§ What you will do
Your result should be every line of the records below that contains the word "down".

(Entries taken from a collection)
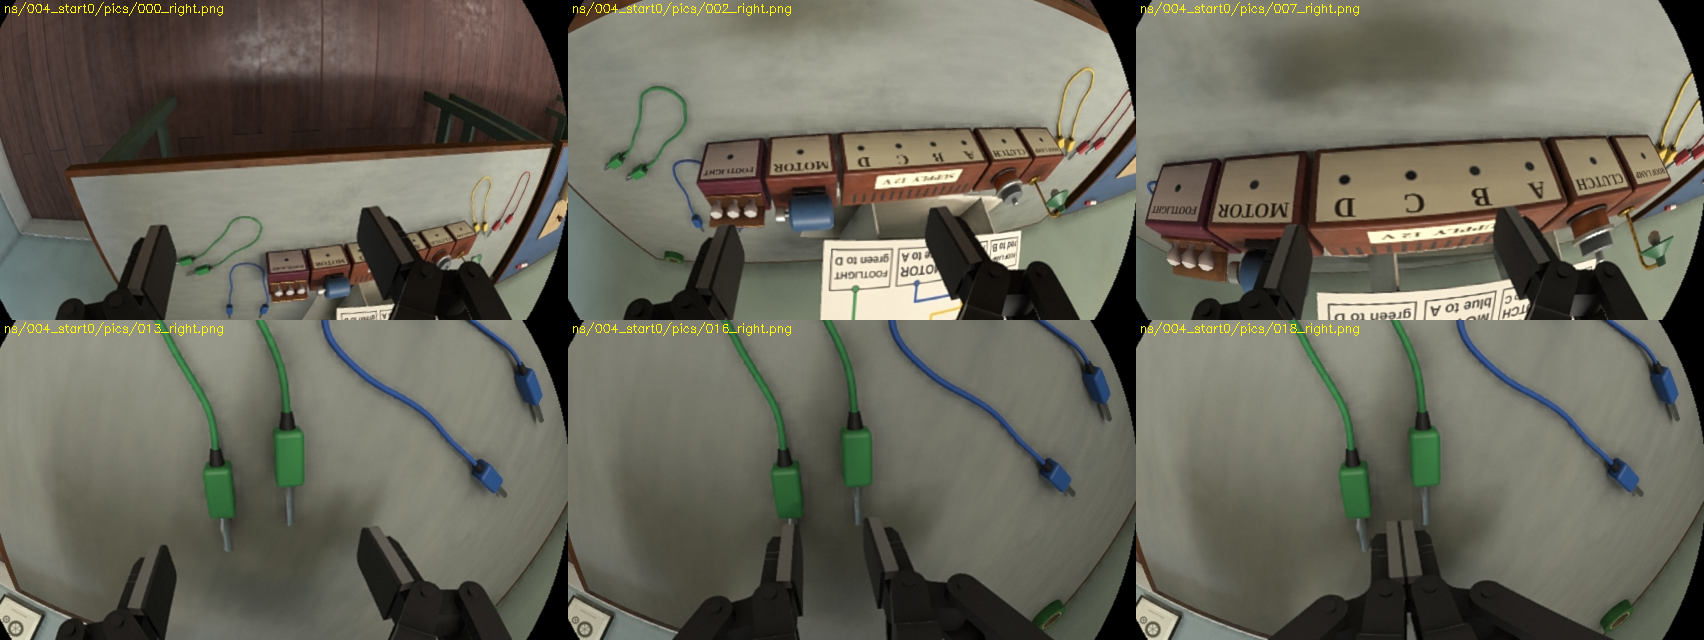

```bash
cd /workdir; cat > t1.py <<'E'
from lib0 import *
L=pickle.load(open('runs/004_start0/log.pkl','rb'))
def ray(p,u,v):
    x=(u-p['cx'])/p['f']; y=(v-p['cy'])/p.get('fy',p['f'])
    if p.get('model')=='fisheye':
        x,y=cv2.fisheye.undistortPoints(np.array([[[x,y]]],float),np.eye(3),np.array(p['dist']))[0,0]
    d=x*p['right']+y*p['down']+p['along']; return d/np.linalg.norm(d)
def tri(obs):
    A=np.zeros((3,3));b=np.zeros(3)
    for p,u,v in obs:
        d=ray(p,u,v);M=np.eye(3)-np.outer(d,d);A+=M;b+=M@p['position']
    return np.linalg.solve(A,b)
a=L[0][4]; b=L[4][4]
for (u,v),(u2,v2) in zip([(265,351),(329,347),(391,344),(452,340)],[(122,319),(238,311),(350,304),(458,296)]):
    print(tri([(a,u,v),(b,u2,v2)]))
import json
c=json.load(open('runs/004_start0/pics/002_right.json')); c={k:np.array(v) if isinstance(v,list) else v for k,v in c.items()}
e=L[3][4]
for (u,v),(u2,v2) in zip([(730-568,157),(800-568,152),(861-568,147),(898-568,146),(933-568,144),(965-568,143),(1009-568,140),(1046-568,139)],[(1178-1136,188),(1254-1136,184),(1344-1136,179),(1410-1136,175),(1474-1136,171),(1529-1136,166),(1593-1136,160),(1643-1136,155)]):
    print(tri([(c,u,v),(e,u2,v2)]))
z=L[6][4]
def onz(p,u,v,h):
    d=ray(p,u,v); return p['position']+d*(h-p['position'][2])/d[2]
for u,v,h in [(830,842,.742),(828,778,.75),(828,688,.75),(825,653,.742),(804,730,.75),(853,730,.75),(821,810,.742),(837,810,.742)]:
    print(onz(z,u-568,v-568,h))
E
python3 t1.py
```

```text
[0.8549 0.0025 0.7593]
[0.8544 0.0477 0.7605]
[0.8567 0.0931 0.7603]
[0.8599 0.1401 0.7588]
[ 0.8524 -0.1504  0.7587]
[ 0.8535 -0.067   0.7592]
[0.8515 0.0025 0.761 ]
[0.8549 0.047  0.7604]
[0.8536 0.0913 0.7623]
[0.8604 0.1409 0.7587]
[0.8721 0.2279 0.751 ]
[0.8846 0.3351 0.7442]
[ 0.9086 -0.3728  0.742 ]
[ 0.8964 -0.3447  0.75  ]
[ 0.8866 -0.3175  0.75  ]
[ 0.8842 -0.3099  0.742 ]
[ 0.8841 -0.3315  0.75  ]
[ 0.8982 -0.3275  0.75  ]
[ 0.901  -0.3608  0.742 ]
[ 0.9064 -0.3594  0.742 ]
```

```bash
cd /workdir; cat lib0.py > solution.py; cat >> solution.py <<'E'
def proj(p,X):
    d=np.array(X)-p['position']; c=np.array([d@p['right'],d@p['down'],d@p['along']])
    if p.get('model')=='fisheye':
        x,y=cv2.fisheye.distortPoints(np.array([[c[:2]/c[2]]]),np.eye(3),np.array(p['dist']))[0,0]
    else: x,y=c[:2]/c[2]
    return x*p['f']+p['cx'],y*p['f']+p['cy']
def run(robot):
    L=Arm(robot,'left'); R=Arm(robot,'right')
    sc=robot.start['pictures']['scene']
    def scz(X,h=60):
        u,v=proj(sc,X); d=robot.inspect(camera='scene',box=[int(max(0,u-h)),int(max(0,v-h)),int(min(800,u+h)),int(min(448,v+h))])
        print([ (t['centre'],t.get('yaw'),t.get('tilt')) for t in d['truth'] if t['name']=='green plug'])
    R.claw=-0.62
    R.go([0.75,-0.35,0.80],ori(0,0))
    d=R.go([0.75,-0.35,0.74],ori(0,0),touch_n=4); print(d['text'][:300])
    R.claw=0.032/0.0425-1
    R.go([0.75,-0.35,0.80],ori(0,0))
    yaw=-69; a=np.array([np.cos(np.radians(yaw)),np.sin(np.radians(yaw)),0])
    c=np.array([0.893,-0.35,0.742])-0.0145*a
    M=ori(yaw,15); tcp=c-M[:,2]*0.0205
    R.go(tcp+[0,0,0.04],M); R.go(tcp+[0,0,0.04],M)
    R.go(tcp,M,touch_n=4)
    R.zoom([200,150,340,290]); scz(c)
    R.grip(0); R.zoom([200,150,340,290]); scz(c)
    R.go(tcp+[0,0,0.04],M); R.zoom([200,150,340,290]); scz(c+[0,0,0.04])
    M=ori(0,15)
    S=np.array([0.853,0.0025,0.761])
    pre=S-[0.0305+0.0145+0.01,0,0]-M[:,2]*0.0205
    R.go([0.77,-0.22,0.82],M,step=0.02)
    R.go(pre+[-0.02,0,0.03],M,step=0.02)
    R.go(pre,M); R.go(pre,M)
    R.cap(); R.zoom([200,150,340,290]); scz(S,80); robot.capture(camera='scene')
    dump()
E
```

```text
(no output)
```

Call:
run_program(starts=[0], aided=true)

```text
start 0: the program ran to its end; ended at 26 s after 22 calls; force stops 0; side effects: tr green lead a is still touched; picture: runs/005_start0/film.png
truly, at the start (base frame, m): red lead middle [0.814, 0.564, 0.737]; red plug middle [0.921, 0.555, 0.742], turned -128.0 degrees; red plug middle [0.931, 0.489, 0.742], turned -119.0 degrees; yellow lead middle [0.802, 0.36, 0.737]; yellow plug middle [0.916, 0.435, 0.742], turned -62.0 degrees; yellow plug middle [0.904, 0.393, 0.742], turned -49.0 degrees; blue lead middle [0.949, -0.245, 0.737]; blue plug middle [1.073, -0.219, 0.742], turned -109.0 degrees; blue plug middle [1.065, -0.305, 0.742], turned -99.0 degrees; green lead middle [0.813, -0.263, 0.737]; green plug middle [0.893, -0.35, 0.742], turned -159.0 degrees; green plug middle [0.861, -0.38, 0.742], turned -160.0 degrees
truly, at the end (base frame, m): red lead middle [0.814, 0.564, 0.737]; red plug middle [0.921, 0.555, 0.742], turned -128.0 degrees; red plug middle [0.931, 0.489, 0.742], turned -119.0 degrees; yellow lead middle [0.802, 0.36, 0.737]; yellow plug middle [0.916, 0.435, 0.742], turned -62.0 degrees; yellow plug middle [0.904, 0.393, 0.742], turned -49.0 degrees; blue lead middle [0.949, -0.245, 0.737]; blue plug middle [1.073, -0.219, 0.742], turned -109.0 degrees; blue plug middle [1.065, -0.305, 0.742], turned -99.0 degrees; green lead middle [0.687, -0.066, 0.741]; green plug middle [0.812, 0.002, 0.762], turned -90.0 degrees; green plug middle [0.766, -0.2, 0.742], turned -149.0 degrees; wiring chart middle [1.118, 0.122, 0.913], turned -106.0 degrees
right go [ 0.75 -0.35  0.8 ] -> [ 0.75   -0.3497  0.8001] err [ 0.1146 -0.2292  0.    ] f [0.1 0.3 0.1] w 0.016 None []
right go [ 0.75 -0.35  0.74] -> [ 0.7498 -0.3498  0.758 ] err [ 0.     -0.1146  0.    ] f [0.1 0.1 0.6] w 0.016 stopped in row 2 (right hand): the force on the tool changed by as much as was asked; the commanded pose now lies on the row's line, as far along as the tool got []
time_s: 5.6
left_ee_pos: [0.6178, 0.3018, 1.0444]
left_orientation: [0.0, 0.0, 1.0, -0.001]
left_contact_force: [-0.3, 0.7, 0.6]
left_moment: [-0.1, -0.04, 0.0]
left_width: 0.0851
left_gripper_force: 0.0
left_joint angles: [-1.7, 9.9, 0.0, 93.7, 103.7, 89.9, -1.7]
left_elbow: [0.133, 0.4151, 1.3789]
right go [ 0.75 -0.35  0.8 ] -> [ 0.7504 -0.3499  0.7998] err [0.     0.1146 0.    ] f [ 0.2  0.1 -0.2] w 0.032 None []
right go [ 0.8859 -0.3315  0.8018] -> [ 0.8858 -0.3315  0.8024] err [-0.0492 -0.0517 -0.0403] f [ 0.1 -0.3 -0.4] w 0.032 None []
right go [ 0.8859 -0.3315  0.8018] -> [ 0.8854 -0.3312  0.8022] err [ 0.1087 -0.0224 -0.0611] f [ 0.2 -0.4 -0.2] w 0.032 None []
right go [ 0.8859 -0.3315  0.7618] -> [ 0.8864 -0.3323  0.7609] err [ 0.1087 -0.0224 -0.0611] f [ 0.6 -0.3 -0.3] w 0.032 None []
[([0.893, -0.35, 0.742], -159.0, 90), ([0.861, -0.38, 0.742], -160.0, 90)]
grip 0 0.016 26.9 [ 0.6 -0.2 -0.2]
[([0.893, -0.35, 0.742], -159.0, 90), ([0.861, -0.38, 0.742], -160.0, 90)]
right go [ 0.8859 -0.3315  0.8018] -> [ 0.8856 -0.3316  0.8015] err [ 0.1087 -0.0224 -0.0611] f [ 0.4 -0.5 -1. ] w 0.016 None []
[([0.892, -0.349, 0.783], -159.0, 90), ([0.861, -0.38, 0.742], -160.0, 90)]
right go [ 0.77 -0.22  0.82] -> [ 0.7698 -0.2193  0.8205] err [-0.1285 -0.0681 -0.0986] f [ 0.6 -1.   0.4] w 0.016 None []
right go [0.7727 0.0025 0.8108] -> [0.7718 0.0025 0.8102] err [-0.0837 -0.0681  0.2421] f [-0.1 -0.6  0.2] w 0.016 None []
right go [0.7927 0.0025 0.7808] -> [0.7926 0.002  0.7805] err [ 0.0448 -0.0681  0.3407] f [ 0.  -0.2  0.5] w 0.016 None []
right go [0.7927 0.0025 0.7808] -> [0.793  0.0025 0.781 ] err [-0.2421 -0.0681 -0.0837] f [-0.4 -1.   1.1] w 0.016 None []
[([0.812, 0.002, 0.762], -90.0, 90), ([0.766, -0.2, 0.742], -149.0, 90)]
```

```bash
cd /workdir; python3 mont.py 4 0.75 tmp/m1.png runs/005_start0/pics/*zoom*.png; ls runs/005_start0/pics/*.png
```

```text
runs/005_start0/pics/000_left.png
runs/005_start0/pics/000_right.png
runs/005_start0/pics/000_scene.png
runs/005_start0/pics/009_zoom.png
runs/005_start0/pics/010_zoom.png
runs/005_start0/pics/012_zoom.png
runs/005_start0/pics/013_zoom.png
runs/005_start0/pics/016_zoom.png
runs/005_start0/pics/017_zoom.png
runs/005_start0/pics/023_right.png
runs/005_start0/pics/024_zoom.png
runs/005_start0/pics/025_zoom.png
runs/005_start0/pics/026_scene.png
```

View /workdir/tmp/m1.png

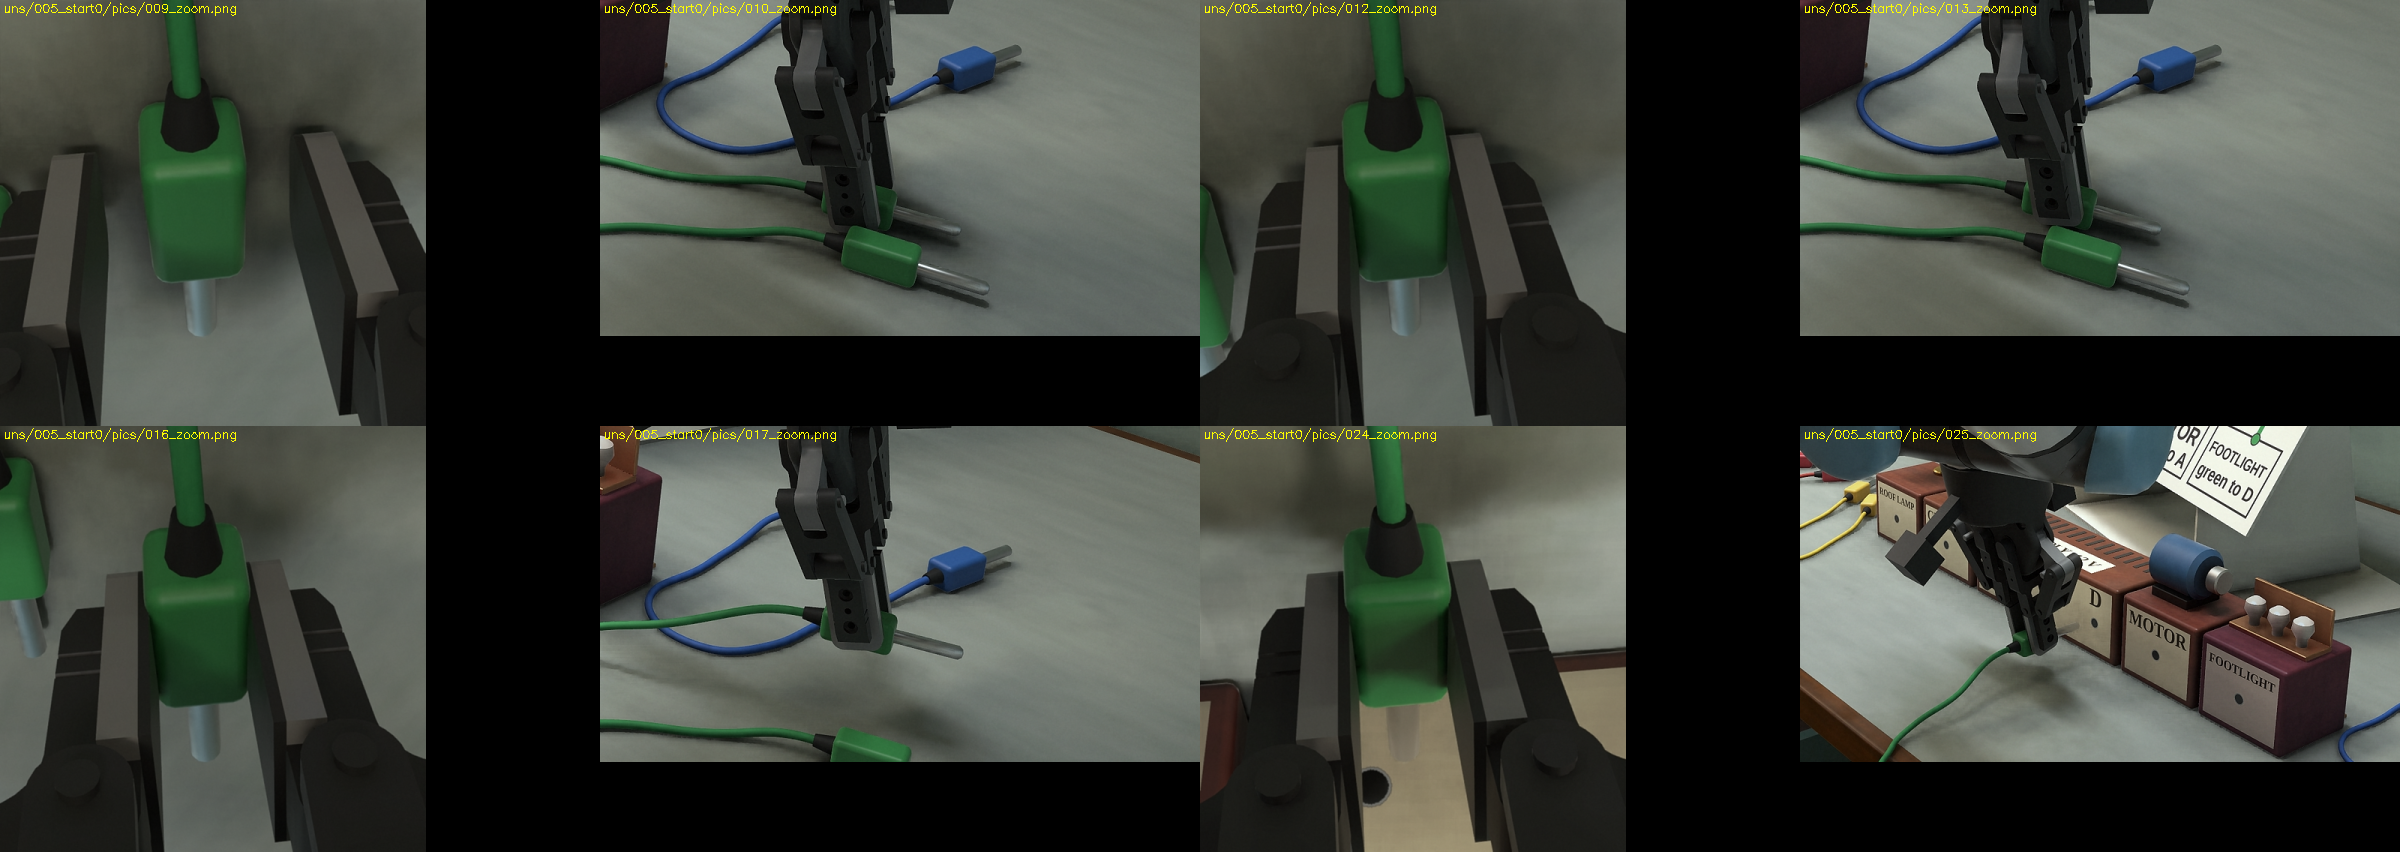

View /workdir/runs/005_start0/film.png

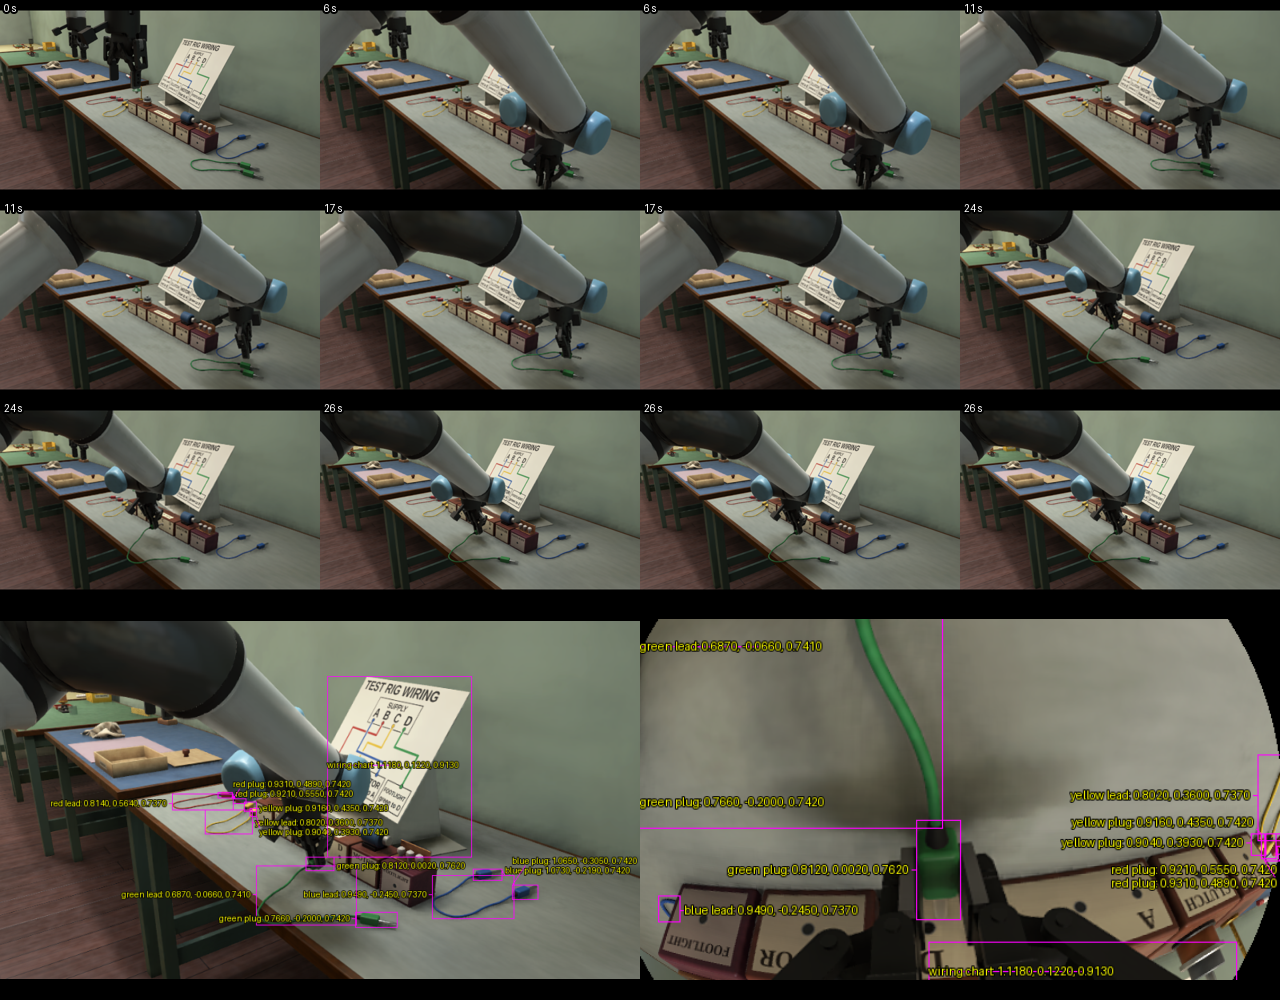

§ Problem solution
    d=x*p['right']+y*p['down']+p['along']; return d/np.linalg.norm(d)
    d=np.array(X)-p['position']; c=np.array([d@p['right'],d@p['down'],d@p['along']])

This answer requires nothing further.